Ieng Sary said he was keen to diffuse the crisis as soon as possible.
"If negotiations are a success with Samlot, the difficulty will not last for
long. If war continues into the future, there will be problems for everybody."
Meanwhile, Serey Kosal - the hard-talking former deputy governor of Battambang, and
one-time security chief for the ousted Prince Norodom Ranariddh - made it plain he
wanted keep the Samlot battle raging.
In an interview with the self-exiled Khmer Journalists Association president Pin
Samkhon in Thailand's Trat province Sept 27, Serey Kosal said he planned to use Samlot
as a platform to extend the resistance.
"I'll do everything to set up a base in Samlot," Samkhon quoted Serey Kosal
as saying. "This base is crucial. We can undertake activities in Koh Kong, Kampot,
Kampong Speu, Kampong Som, Pursat, Battambang and Banteay Meanchey."
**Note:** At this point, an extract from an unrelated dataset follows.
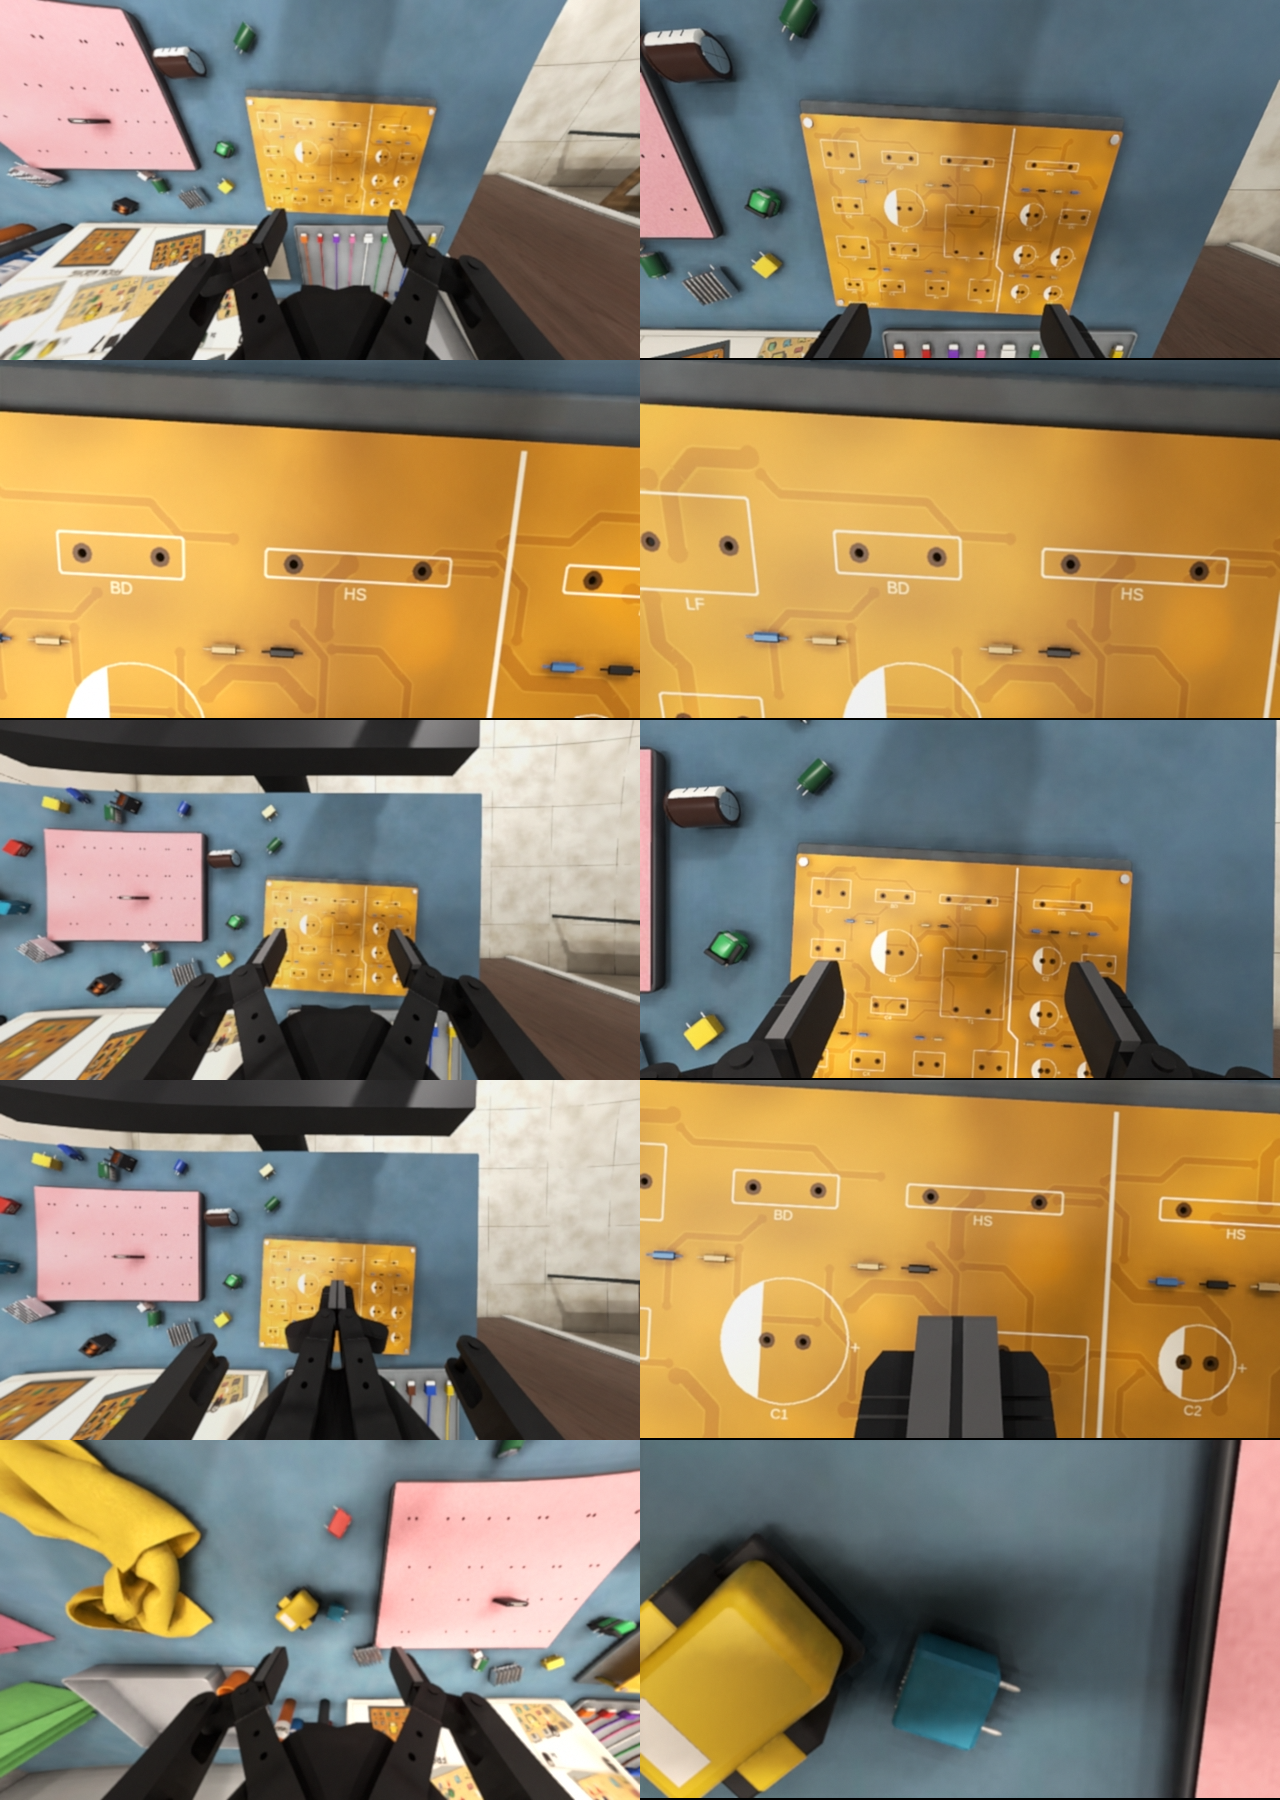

Kosal, who escaped to Thailand as the July 5-6 fighting in Phnom Penh began, is a
key aide to Funcinpec resistance chief Nhek Bun Chhay.
Speaking from San Choa camp, just inside Thai territory, Kosal said he was actively
assisting the Samlot fighters, and that the district was more significant that O'Smach
as a resistance front.
"Samlot is thirty times larger than O'Smach, but the geographical conditions
do not necessitate many men to defend it," he said. "You cannot come and
stay here! Only a few militia can kill their [the government's] men daily.
"Now I have ordered improvised mines and five hundred are being made per day.
They are very efficient - one can kill forty men."
Of the RCAF troops' offensive on Samlot, Kosal said: "They have not succeeded
in entering! [They] came, were defeated and retreated.
"Send my words to Hun Sen - that [he] should learn how to wage war... if you
use soldiers in the rainy season, when the dry season comes you cannot even find
a single soldier to fight!" Kosal said with all the typical ebullience that
he became known for during his time as Battambang deputy governor.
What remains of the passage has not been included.